Isothrix Wagner, 1845

Isothrix Wagner, 1845 View in CoL

Bushy­tailed tree rats

The Amazonian taxa of brush­tailed tree rats of the genus Isothrix were reviewed by Patton and Emmons (1985). They recognized two species, which replace one another geographically from west to east within the basin. Isothrix bistriata is widely distributed in western Amazonia, from southeastern Colombia south along the base of the Andes to northern and eastern Bolivia, thence east on both sides of the Rio Solimões to at least the Rio Madeira and Rio Negro (fig. 117) Throughout this area, the species is most commonly encountered in seasonally flooded forest, either várzea or igapó. On the east banks of the Rio Negro and Rio Madeira, I bistriata is replaced by I. pagurus Wagner the second species recognized by Patton and Emmons (1985), which apparently prefers terra firme forest (e.g., Malcolm, 1990). A third species of brush­tailed rat has recently been described from French Guiana, I. sinnamariensis (Vié et al., 1997) . This species is similar to I. pagurus , its geographically closest relative, in both morphological and mtDNA sequences, but differs extensively in chromosome complement.

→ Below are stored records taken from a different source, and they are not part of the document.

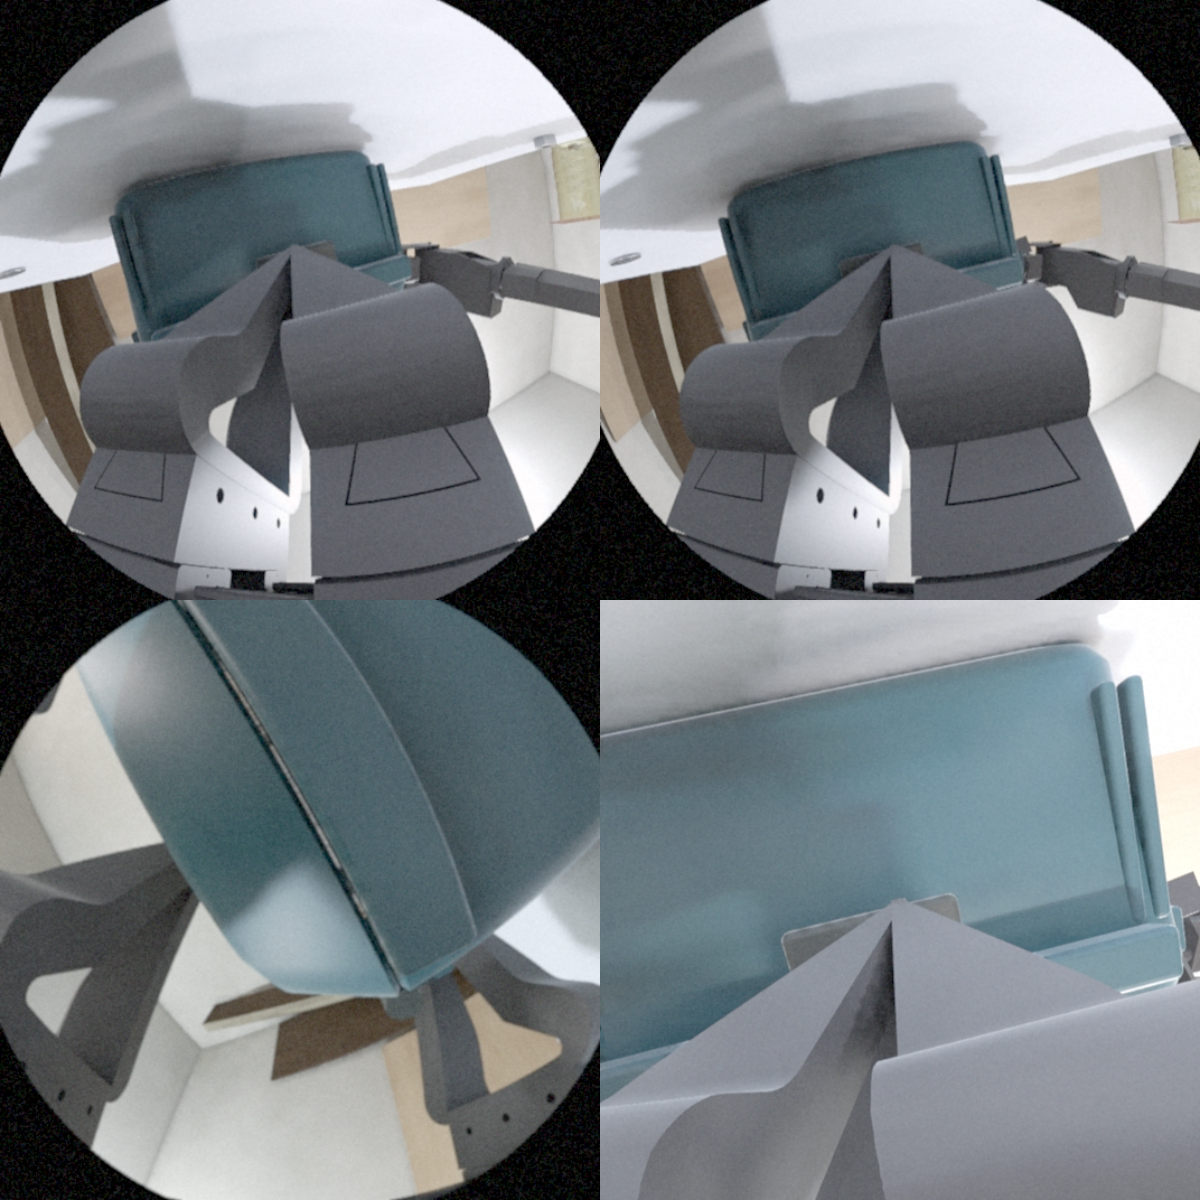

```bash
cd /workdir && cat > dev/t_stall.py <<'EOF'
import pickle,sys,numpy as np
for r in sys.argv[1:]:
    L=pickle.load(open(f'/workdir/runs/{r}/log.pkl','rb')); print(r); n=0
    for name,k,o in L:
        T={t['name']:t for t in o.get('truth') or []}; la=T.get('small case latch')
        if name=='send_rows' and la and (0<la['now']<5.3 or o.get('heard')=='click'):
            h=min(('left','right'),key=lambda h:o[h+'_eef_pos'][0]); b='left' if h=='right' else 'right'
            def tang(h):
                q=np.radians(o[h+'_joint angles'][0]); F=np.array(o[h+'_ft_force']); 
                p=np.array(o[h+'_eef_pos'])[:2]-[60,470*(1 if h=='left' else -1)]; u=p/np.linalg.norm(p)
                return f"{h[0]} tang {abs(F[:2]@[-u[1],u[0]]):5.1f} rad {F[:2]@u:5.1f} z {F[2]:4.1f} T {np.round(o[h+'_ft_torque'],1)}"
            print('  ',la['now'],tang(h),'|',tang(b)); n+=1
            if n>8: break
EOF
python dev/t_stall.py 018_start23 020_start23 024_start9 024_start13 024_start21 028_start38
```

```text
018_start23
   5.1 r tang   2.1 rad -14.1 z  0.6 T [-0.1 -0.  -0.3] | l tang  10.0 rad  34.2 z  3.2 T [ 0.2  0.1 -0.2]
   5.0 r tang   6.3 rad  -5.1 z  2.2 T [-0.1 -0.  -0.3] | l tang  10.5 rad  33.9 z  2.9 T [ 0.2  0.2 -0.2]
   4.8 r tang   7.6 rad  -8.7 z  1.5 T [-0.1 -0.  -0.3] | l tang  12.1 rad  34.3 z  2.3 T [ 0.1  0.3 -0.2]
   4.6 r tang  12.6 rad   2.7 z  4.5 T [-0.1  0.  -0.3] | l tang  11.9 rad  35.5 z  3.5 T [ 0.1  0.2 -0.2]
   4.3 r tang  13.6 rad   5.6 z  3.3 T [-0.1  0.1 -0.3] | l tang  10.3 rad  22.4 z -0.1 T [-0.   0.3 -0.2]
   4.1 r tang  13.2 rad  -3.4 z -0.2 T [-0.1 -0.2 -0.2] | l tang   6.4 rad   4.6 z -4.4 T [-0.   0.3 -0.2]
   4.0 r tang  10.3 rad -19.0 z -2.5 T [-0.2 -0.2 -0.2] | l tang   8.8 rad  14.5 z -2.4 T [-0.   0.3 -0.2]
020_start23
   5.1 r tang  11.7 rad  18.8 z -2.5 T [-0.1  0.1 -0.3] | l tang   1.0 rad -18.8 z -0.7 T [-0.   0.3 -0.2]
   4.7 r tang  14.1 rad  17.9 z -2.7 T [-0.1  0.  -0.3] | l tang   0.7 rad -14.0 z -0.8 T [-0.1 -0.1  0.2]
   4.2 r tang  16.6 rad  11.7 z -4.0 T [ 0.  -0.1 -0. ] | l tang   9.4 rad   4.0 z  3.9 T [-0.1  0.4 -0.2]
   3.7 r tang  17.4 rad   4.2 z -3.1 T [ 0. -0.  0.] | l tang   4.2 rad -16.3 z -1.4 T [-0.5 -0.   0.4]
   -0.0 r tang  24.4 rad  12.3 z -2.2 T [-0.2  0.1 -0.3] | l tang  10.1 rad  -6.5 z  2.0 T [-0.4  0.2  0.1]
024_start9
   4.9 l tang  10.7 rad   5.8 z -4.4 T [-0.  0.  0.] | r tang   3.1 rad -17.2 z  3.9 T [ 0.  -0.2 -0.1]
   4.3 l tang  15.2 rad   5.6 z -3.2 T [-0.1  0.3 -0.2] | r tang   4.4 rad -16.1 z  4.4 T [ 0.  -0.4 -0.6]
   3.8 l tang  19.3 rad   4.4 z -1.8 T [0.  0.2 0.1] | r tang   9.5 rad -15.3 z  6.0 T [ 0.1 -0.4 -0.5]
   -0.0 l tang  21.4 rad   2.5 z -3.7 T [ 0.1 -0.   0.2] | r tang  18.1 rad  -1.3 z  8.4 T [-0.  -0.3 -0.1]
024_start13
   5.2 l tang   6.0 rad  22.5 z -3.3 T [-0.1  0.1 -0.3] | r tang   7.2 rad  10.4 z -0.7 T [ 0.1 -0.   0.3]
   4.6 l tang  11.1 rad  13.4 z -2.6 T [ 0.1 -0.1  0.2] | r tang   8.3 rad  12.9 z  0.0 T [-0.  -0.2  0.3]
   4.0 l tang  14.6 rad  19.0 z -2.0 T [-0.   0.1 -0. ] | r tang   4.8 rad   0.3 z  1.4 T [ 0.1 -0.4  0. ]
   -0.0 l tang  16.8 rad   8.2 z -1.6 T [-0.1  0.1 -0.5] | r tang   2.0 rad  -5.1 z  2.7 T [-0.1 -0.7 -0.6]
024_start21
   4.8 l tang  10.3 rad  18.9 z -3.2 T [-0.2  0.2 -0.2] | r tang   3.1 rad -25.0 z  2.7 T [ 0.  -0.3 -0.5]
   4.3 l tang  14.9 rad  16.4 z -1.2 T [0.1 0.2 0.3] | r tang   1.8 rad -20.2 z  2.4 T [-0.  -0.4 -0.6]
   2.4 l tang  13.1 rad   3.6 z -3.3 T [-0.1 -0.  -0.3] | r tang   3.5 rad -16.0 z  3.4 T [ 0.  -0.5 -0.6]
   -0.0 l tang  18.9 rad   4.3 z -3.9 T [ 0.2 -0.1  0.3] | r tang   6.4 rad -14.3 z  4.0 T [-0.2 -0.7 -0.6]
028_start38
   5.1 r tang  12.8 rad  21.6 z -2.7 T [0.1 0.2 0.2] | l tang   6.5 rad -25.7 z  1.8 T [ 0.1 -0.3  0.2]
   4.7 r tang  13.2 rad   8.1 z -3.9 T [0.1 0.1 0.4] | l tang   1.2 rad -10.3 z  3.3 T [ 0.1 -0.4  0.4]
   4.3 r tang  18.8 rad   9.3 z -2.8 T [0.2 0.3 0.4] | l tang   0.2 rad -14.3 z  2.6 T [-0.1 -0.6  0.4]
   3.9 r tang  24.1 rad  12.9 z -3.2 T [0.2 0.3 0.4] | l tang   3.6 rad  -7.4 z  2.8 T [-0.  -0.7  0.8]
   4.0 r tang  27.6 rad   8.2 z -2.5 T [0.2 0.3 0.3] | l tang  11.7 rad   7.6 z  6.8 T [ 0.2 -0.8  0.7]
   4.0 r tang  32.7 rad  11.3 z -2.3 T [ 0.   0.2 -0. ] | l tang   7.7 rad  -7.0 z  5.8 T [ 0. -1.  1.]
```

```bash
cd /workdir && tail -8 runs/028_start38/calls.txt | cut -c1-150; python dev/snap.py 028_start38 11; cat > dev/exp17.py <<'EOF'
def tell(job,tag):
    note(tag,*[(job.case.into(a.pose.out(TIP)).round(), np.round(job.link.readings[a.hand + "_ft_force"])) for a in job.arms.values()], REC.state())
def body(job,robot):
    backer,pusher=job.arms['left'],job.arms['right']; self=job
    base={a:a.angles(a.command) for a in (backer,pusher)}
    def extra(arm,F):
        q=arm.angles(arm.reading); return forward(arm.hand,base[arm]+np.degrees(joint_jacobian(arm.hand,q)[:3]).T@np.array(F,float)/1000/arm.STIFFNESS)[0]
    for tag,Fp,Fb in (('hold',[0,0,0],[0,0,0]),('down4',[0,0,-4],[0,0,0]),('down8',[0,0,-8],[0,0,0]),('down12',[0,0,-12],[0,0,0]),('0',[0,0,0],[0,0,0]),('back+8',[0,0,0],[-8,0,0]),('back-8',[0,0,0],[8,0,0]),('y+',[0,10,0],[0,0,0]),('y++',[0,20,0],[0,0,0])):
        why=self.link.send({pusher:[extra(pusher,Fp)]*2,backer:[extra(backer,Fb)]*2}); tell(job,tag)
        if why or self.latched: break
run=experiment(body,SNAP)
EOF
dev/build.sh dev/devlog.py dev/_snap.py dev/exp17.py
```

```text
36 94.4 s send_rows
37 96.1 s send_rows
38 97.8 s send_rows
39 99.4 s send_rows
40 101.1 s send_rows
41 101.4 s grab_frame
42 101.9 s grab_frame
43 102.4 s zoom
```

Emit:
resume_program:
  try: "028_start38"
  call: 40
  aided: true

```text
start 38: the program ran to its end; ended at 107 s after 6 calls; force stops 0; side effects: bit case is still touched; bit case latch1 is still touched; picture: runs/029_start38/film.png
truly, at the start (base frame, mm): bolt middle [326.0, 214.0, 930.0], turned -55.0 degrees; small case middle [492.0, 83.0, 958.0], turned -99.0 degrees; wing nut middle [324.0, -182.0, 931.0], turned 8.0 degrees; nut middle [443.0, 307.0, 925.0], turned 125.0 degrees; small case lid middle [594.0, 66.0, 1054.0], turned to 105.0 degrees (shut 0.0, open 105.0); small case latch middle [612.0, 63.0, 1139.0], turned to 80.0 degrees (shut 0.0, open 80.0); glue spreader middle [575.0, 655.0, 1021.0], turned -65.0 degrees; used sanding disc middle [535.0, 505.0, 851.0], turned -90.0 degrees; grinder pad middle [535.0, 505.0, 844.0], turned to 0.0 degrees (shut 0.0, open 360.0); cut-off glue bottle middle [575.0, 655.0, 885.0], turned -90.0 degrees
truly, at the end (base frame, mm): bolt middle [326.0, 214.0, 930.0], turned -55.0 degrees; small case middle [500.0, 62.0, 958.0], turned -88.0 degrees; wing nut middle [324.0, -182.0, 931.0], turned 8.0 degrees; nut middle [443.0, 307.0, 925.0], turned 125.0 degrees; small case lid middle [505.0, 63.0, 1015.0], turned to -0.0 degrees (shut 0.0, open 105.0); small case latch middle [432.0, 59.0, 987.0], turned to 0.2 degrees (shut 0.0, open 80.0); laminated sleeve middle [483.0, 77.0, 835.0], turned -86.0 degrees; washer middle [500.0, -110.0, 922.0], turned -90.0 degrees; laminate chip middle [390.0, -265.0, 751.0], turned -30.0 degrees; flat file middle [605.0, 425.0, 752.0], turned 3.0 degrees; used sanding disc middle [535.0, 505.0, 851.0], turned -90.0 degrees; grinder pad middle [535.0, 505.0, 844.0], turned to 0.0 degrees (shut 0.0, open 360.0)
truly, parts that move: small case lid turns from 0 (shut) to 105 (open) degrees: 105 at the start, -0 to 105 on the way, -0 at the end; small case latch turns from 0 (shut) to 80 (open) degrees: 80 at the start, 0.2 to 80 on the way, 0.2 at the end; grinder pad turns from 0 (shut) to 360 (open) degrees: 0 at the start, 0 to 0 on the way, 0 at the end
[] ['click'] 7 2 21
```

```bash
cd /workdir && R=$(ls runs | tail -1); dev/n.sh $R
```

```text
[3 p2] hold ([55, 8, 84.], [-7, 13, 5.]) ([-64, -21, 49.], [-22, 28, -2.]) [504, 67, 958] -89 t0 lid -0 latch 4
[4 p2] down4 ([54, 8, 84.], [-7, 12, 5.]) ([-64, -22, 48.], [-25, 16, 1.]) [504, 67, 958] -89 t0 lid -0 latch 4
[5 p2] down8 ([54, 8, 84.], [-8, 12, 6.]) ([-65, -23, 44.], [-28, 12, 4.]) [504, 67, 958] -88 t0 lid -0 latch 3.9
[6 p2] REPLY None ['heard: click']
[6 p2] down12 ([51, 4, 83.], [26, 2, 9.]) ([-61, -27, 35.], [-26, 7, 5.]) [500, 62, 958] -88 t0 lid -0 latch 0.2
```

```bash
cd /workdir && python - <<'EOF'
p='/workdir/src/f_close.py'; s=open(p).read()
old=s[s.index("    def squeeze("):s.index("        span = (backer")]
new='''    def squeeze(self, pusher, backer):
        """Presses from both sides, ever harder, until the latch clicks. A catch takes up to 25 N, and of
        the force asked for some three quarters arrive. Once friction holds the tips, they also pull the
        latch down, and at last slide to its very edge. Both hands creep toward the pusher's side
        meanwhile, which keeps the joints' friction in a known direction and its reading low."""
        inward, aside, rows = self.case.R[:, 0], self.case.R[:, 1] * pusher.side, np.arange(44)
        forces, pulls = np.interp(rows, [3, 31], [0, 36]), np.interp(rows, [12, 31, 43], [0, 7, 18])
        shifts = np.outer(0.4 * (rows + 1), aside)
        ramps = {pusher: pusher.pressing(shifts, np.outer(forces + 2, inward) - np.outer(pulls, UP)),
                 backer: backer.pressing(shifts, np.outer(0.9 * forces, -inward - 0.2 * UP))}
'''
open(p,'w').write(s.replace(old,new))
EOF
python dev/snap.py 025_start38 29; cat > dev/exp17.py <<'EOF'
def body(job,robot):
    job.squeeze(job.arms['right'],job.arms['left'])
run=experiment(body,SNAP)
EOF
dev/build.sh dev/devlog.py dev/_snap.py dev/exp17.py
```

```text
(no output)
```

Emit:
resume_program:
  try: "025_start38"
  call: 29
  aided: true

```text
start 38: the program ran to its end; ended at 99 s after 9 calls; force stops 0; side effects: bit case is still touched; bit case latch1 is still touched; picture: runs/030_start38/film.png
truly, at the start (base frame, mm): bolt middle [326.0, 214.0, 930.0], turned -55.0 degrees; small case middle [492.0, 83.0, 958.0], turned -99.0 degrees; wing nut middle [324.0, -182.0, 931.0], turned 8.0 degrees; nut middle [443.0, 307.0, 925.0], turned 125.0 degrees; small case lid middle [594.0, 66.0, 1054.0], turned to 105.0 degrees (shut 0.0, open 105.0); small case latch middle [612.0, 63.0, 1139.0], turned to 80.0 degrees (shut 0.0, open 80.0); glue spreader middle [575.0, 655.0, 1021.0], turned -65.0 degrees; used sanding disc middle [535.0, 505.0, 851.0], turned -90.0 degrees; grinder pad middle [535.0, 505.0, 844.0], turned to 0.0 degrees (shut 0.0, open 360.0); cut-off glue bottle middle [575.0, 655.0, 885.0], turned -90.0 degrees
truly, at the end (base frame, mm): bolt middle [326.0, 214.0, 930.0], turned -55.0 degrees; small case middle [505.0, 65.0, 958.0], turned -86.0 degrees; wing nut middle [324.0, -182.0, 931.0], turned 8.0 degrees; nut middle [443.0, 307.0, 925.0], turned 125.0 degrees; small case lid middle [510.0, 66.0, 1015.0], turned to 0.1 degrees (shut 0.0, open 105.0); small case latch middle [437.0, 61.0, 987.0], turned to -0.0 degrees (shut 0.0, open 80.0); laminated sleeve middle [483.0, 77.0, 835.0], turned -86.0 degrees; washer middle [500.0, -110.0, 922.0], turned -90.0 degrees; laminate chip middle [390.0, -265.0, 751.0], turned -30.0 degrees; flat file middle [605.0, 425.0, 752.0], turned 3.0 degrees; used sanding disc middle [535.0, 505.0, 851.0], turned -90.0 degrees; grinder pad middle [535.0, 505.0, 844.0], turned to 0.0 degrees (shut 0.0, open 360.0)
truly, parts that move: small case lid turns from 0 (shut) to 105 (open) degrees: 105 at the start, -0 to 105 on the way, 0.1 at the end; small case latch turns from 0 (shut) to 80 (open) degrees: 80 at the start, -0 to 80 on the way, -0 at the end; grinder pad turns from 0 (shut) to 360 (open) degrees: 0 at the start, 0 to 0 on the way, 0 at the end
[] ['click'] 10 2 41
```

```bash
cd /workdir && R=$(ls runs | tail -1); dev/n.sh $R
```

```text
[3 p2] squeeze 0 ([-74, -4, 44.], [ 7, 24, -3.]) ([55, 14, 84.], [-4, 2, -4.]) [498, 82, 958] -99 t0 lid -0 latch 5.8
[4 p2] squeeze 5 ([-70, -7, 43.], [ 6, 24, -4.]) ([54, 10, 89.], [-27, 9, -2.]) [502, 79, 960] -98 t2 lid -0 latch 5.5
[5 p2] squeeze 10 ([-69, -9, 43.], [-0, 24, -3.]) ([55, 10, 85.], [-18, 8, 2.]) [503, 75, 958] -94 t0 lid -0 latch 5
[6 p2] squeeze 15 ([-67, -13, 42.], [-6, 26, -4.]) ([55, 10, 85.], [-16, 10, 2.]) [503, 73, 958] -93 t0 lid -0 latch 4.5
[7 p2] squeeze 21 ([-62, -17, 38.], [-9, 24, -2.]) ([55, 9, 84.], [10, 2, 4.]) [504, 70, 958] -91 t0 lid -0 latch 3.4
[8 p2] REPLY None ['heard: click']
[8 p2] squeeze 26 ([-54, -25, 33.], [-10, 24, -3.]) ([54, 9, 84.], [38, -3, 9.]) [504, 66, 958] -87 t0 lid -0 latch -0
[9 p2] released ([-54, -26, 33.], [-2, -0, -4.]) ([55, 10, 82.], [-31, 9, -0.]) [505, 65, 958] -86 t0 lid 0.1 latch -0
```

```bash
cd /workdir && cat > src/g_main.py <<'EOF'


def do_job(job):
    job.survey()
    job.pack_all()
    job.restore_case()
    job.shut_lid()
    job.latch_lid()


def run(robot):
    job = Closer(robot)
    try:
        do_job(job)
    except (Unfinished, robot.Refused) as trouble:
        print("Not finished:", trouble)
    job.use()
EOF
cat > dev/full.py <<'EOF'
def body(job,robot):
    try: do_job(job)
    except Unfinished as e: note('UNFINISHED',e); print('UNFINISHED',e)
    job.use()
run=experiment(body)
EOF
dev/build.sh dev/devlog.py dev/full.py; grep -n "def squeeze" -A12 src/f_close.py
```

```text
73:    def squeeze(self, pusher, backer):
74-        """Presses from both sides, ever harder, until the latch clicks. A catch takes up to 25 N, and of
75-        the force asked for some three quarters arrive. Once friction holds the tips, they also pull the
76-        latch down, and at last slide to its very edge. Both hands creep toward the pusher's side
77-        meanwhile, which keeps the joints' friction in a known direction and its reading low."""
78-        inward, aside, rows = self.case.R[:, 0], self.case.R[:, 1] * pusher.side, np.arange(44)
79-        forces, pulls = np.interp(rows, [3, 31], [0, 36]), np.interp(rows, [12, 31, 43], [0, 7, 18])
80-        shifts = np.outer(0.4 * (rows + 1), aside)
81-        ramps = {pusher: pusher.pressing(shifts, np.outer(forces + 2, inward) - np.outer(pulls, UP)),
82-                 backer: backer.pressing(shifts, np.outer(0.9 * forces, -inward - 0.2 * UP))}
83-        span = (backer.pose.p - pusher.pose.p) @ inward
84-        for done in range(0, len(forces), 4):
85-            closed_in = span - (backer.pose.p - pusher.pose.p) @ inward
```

Isothrix is unusual among echimyid rodents of Amazonia because it has soft fur that lacks any stiffened hairs or spines characteristic of other genera, and its tail is wellhaired, bushy along its entire length instead of naked or with a long terminal pencil. By virtue of the bushy tail, the Aguaruna Jívaro of northern Perú grouped Isothrix with the tree squirrels rather than with its biological relatives (Patton et al., 1982). The skull has a short, broad rostrum and somewhat flat lateral profile, broad interorbital region with parallel, overhanging supraorbital ledges extending posteriorly as ridges onto the parietals (fig. 118). The maxillary cheek­toothrows are parallel, slightly bowed posteriorly and separated by a narrow palate with the mesopterygoid fossa penetrating to the level of M2. The teeth (fig. 119A) are nearly laminate, each with three labial flexi extending two thirds across the tooth surface and meeting a short median flexus in the unworn condition. All flexi are notably broad, being wid­

er than the lophs they separate. The median flexus is particularly wide and confluent with the first lateral flexus in early stages of wear on all four teeth. The first and third lateral flexi close with minimal wear, becoming islands surrounded by oval lophs. The combination of flat frontal region with strongly developed but parallel supraorbital ledges, short, broad rostrum, and distinctive cheekteeth readily differentiate the skull of I. bistriata from any other sympatric, or nearly sympatric echimyid taxa.

A limited view of molecular phylogeographic variation in Isothrix was provided by da Silva and Patton (1993), who identified two clades within I. bistriata that were nearly equidistant between each other and I. pagurus . Vié et al. (1997) provided sequence data for I. sinnamariensis from French Guiana, and compared it with both I. bistriata and I. pagurus . We have added slightly to this database recently, and summarize all available mtDNA cytochrome­b data in fig. 120, a strict consensus tree based on 798 base pairs of sequence for 20 haplotypes from the three known species. Available geographic localities are mapped in fig. 117, as are regional monophyletic clades based on the topology presented in fig. 120. Provenance and vouch­ er specimen catalog numbers are given in table 49. Average Kimura two­parameter distances among regional clades and species are provided in table 50.

Consistent with earlier findings (da Silva and Patton, 1993), I. bistriata comprises two geographically differentiated forms, both of which are found within the Rio Juruá basin but replace one another geographically. One of these, an upriver clade, matches specimens from northern and southern Perú and northern Bolivia. The other, a downriver clade also is known from both sides of the lower Rio Negro north of Manaus and on the opposite side of the Rio Solimões (figs. 117 and 120). Also consistent with our previous results, these two clades do not form a sisterpair relationship according to available data Rather, they differ by 12.2% from each other and together average only 12.4% different from the species pair of I. pagurus and I. sinnamariensis (table 50). Substantial additional variation exists between haplotypes within each of the two clades of I. bistriata with up to 7% divergence between some lo­

calities in the upriver clade and nearly this level within the downriver clade (da Silva and Patton, 1993: fig. 120). Additional geographic sampling and analyses are required to determine if the mtDNA clades of I. bistriata represent separate species, as implied by their deep divergence and lack of sister relationship. Meanwhile, we continue to treat both clades as members of a single polytypic species.